Beschwerdewert: 30 Mio. € (§ 39 Abs. 2 GKG)
Gründe
Die von Gesetzes wegen statthafte (§ 574 Abs. 1 Satz 1 Nr. 1 i.V.m. § 1025 Abs. 4, § 1062 Abs. 1 Nr. 4 Fall 2, § 1065 Abs. 1 Satz 1 ZPO) Rechtsbeschwerde ist unzulässig. Sie hat weder grundsätzliche Bedeutung noch erfordert die Fortbildung des Rechts oder die Sicherung einer einheitlichen Rechtsprechung eine Entscheidung des Rechtsbeschwerdegerichts.
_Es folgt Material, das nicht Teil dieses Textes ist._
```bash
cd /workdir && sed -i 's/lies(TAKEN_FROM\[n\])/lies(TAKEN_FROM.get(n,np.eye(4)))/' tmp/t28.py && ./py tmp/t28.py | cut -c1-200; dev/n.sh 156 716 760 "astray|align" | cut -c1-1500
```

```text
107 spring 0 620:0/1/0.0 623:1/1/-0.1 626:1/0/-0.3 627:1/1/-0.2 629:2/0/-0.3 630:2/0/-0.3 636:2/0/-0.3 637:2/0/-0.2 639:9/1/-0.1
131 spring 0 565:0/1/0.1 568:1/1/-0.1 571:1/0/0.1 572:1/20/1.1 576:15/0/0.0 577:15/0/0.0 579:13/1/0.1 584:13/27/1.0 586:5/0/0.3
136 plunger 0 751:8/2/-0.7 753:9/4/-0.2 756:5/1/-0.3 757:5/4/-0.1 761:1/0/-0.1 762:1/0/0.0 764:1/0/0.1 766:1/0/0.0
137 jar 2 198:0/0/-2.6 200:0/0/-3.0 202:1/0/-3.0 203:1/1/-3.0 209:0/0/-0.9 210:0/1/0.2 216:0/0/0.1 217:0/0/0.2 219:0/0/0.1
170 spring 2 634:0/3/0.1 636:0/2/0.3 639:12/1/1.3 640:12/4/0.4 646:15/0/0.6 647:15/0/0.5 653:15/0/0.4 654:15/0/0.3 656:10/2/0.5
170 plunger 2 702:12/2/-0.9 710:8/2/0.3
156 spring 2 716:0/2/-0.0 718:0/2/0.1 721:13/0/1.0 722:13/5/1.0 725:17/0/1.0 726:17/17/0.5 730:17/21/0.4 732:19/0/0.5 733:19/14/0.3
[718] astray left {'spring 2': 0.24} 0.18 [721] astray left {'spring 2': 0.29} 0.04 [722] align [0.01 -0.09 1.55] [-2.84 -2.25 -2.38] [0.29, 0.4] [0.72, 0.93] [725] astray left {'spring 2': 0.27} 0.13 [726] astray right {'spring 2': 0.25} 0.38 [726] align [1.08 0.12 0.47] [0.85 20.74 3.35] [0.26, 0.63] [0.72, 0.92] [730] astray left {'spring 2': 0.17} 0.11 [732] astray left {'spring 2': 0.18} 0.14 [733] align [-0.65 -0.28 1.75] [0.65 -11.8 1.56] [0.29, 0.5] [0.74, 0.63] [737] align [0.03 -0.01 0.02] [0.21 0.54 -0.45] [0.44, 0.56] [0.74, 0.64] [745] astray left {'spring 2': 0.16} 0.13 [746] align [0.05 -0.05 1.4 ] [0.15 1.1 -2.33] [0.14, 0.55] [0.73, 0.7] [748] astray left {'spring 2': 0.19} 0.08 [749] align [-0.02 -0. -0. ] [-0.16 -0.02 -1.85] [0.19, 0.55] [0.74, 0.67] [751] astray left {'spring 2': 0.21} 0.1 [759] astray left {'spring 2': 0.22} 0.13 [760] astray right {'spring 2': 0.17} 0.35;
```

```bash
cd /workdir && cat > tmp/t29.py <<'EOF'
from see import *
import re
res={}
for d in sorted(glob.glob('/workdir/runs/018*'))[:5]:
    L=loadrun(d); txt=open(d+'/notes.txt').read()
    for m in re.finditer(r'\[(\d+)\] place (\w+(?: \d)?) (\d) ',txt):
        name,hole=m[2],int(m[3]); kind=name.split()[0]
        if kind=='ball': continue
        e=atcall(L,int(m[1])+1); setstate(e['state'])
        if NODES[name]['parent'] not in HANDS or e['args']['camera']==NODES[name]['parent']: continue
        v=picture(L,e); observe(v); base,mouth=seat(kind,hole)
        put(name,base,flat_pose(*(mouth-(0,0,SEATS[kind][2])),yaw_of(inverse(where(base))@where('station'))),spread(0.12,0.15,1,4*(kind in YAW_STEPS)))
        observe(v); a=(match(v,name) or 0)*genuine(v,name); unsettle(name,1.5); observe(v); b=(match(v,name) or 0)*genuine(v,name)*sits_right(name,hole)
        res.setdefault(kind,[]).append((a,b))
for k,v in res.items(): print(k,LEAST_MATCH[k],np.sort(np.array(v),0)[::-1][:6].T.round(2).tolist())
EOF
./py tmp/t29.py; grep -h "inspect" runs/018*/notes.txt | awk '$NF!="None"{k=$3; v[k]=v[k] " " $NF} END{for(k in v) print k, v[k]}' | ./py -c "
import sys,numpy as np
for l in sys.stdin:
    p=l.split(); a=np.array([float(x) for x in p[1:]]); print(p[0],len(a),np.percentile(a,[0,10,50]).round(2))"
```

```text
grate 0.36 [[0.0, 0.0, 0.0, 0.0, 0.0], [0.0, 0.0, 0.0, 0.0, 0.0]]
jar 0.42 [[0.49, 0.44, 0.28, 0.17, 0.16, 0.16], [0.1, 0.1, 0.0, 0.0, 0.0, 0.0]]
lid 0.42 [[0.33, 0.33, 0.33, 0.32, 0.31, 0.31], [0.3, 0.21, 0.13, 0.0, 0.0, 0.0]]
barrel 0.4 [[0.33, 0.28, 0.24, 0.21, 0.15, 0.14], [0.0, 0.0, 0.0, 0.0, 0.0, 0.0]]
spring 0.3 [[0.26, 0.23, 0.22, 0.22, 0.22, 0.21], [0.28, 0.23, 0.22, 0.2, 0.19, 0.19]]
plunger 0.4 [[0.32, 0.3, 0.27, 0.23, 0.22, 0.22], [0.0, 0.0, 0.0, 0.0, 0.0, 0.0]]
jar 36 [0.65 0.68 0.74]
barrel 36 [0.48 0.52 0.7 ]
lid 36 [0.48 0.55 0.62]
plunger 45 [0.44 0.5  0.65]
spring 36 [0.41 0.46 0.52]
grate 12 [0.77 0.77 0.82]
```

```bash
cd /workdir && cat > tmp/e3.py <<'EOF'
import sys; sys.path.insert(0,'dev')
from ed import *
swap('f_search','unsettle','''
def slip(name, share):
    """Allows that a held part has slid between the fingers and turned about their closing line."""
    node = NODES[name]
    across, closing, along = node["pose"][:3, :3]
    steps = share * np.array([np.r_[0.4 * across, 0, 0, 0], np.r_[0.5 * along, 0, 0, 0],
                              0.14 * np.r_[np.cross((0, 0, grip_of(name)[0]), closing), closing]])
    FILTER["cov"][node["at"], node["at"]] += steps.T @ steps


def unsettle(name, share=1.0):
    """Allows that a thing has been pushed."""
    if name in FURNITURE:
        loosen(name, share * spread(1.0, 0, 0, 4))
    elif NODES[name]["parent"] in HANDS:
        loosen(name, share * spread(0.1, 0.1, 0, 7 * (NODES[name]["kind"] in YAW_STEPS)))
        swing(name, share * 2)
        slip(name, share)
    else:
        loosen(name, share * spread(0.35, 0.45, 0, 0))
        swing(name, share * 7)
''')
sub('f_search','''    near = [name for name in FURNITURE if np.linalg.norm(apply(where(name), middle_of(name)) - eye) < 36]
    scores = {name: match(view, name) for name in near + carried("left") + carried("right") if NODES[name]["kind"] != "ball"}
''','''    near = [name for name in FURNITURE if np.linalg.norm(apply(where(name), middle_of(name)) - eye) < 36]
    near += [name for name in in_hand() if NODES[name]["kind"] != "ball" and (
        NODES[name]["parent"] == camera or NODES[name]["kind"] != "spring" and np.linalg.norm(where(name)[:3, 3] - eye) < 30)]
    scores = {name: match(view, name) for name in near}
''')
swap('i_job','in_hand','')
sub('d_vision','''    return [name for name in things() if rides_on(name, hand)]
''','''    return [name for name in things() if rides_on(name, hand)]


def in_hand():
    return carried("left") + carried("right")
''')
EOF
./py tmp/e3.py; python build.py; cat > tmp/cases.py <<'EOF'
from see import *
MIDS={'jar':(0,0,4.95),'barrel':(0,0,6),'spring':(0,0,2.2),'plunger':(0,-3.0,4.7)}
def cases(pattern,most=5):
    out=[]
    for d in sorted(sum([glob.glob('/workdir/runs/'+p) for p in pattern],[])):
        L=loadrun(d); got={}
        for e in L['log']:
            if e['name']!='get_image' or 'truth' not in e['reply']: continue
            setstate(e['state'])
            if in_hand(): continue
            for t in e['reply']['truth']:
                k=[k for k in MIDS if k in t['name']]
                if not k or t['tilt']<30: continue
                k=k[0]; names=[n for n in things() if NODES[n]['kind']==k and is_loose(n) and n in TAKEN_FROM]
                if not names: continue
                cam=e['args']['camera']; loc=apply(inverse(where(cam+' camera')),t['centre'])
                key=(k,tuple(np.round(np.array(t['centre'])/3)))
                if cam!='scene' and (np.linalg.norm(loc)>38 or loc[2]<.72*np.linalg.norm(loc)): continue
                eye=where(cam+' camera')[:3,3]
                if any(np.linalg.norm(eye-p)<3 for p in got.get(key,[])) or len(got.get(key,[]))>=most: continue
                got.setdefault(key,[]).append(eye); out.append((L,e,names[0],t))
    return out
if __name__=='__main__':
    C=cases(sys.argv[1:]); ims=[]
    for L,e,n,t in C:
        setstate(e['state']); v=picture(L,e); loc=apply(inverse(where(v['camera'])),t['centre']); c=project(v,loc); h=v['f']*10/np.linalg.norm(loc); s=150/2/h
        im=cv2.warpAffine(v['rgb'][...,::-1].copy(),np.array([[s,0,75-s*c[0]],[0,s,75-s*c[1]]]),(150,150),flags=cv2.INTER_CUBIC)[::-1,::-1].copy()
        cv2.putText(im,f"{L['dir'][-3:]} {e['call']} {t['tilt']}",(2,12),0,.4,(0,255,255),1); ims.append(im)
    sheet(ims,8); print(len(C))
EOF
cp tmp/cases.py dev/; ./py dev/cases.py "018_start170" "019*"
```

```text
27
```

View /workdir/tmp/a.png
Der Senat teilt im Übrigen auch in der Sache die Auffassung des Oberlandesgerichts, dass der zwischen der Klägerin und dem "J. V. B. - Al H. " ergangene streitgegenständliche Schiedsspruch nicht unmittelbar gegen die Antragsgegnerinnen für vollstreckbar erklärt werden kann und insoweit unter anderem keine Berichtigung des Rubrums nach § 319 Abs. 1 ZPO oder eine Umschreibung des Titels nach § 727 ZPO möglich ist. Auch ist es nicht zu beanstanden, dass das Oberlandesgericht - über die Ablehnung der Vollstreckbarerklärung hinaus - nach § 1061 Abs. 2 ZPO festgestellt hat, dass der Schiedsspruch im Inland nicht gegenüber den Antragsgegnerinnen anzuerkennen ist. Die Befürchtung der Antragstellerin, dies habe negative präjudizielle Folgen für eine zukünftige Leistungs- oder Feststellungsklage gegen die Antragsgegnerinnen, vermag der Senat nicht zu teilen. Denn da der Inhalt des Beschlusses und damit der Umfang seiner Rechtskraft erforderlichenfalls auch unter Heranziehung der Entscheidungsgründe zu bestimmen ist (vgl. nur BGH, Urteil vom 10. Mai 2011 - II ZR 227/09, NJW 2011, 2292 Rn. 13; BVerfG NJW 2003, 3759 mwN), kann hier aus der Nichtanerkennung nicht abgeleitet werden, dass es der Antragstellerin in einem solchen Verfahren verwehrt wäre, sich auf die von ihr insoweit behauptete materielle Rechtslage nach katarischem Recht zu berufen.
Von einer weiteren Begründung wird nach § 577 Abs. 6 Satz 2, 3 ZPO abgesehen.